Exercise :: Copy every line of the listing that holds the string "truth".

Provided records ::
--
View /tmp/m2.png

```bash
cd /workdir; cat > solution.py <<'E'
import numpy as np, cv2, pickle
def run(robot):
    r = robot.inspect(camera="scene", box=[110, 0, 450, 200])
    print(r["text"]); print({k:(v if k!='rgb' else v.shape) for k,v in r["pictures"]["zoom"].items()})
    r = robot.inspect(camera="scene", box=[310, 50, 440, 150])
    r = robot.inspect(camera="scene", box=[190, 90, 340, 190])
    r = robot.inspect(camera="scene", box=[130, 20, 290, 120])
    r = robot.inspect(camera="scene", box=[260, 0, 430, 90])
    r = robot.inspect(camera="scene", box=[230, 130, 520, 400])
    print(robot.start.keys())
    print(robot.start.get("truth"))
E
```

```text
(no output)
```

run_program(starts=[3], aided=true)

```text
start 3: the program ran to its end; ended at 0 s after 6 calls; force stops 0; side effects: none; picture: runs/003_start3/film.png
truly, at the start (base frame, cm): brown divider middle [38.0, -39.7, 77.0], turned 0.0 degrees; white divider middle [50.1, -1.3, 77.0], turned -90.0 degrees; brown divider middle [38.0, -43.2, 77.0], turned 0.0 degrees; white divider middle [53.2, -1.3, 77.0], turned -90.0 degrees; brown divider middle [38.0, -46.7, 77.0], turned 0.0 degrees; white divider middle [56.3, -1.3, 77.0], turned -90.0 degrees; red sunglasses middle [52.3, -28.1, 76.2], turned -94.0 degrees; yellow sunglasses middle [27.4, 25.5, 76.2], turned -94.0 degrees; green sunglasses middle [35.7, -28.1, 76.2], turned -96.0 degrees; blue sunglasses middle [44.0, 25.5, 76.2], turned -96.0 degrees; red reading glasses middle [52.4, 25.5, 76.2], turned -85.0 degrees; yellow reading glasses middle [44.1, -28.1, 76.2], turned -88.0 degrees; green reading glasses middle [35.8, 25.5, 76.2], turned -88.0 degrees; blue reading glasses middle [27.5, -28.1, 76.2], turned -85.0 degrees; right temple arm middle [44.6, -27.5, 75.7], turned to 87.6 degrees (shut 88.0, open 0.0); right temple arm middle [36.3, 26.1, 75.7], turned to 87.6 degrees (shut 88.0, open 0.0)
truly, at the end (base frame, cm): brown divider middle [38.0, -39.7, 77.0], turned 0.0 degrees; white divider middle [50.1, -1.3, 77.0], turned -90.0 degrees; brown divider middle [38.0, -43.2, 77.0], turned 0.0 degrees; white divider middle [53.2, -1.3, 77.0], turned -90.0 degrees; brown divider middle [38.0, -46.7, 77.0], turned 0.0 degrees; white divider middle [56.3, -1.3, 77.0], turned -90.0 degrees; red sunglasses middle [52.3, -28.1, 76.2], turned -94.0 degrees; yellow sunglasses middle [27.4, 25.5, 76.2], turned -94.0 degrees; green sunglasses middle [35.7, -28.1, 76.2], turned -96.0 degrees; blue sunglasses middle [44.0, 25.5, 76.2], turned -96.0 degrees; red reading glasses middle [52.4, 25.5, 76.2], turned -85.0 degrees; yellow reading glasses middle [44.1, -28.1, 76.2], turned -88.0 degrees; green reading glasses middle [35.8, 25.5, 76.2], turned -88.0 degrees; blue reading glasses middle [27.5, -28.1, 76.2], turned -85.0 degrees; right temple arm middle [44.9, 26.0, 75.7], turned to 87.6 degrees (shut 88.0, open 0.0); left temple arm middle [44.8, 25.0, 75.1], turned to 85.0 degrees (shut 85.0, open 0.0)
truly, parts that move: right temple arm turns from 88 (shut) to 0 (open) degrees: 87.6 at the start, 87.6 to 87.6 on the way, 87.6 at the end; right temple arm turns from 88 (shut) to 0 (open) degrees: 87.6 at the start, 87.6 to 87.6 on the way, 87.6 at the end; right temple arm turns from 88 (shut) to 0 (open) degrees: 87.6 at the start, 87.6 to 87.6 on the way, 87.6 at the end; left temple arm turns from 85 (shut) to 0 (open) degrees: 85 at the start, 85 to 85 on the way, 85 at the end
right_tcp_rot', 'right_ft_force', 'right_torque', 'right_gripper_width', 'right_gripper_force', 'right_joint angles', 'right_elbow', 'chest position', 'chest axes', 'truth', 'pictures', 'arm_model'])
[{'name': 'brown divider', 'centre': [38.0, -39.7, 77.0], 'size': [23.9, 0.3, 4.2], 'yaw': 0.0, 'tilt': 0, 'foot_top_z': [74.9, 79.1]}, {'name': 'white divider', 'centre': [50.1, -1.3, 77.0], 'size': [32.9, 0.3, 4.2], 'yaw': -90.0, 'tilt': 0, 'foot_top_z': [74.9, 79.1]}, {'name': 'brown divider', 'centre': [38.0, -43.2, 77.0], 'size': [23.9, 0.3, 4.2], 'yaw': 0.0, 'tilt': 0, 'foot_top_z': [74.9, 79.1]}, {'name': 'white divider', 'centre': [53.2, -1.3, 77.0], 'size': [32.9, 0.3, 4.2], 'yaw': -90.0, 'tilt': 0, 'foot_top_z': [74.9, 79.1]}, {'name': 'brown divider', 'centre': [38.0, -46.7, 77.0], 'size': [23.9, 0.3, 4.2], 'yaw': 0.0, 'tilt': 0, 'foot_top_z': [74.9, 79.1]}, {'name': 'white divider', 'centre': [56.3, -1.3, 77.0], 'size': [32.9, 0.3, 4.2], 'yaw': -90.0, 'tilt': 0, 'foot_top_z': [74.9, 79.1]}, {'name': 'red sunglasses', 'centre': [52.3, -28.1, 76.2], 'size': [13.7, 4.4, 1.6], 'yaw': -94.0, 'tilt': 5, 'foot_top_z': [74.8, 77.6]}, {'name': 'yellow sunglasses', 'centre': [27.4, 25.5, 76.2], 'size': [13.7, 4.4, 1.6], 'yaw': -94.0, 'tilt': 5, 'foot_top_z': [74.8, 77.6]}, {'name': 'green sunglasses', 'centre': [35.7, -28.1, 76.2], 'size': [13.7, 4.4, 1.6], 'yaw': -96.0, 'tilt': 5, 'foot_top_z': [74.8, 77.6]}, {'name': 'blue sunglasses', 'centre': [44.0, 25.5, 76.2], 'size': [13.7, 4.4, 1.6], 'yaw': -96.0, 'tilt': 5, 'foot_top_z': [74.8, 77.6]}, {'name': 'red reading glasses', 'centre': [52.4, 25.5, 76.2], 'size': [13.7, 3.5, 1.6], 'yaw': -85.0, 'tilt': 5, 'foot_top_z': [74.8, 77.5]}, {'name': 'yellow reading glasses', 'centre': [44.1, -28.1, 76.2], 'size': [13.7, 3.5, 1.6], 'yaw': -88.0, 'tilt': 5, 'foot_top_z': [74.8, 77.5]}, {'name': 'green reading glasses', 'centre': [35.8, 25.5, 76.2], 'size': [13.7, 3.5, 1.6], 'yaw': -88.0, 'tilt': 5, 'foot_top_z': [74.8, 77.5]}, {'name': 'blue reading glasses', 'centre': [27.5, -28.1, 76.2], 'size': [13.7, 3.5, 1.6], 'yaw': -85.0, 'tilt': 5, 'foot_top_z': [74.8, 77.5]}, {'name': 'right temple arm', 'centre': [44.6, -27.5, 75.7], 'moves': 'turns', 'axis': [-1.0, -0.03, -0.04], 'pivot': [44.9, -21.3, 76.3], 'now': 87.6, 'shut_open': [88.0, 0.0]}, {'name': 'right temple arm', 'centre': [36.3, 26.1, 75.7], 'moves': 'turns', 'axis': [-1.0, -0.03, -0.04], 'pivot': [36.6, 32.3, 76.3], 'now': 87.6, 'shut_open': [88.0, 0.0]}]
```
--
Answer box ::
    print(robot.start.get("truth"))
right_tcp_rot', 'right_ft_force', 'right_torque', 'right_gripper_width', 'right_gripper_force', 'right_joint angles', 'right_elbow', 'chest position', 'chest axes', 'truth', 'pictures', 'arm_model'])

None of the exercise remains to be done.